Depuis la Seconde Guerre mondiale, des papes fort différents se sont succédé au Saint-Siège. «Je ne pense pas qu’on découvrira un « François II » avec les mêmes priorités, tient à préciser Emmanuel Van Lierde. Mais, compte tenu de la composition du conclave, on ne devrait pas retourner vers un pontificat ultraconservateur au style baroque comme celui de Benoît XVI, avec tous ses ornements, parce que des voix s’élèveraient pour crier à la trahison, non seulement du pape François, mais surtout de l’Evangile et de Jésus.»
Le scrutin se tiendra dans la chapelle Sixtine à Rome, à huis clos, sans aucune communication vers l’extérieur, pour éviter toute influence délétère. Une fois les votes dépouillés, le résultat sera annoncé avec le fameux déclenchement d’une fumée blanche –ou noire, tant qu’aucun nom n’obtient plus des deux tiers des votes–, visible depuis la place Saint-Pierre. La proclamation «Habemus papam!», depuis le balcon de la basilique, clôturera le scrutin. Qui émergera parmi les «papabile»?

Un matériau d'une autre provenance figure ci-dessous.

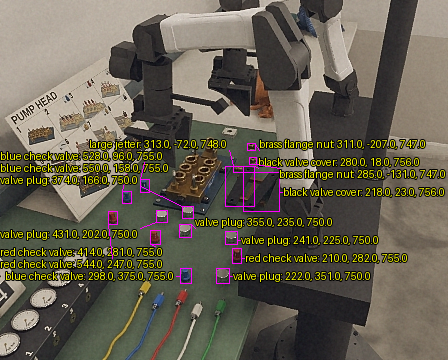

Parmi les 135 cardinaux en droit de voter, 102 ont été nommés par le pape François.
Un Européen?
Depuis Albino Luciani, qui prendra le nom de Jean-Paul Ier, décédé en 1978 un mois à peine après son entrée en fonction, plus aucun Italien n’est devenu évêque de Rome, cet autre titre du pape. Cette fois, trois noms reviennent avec insistance: tout d’abord, le cardinal Pietro Parolin, 70 ans, secrétaire d’Etat du Vatican, et donc considéré comme le numéro deux du Saint-Siège. Fin diplomate, parfois effacé, il est décrit comme un homme de compromis, et la solution si aucun autre nom ne fait consensus.
L’archevêque de Bologne, Matteo Zuppi, est également cité: ce progressiste de 69 ans est connu pour son engagement envers les migrants et les droits des LGBT. Il pourrait prendre la suite des réformes du pape François, dont il a été l’envoyé spécial pour la paix entre la Russie et l’Ukraine. «Don Matteo» a découvert sa vocation au sein de la communauté de Sant’Egidio, à Rome, laquelle est aussi active en Belgique. Il est connu dans les milieux diplomatiques pour son rôle dans des médiations pour la paix en Afrique, notamment au Mozambique et au Burundi.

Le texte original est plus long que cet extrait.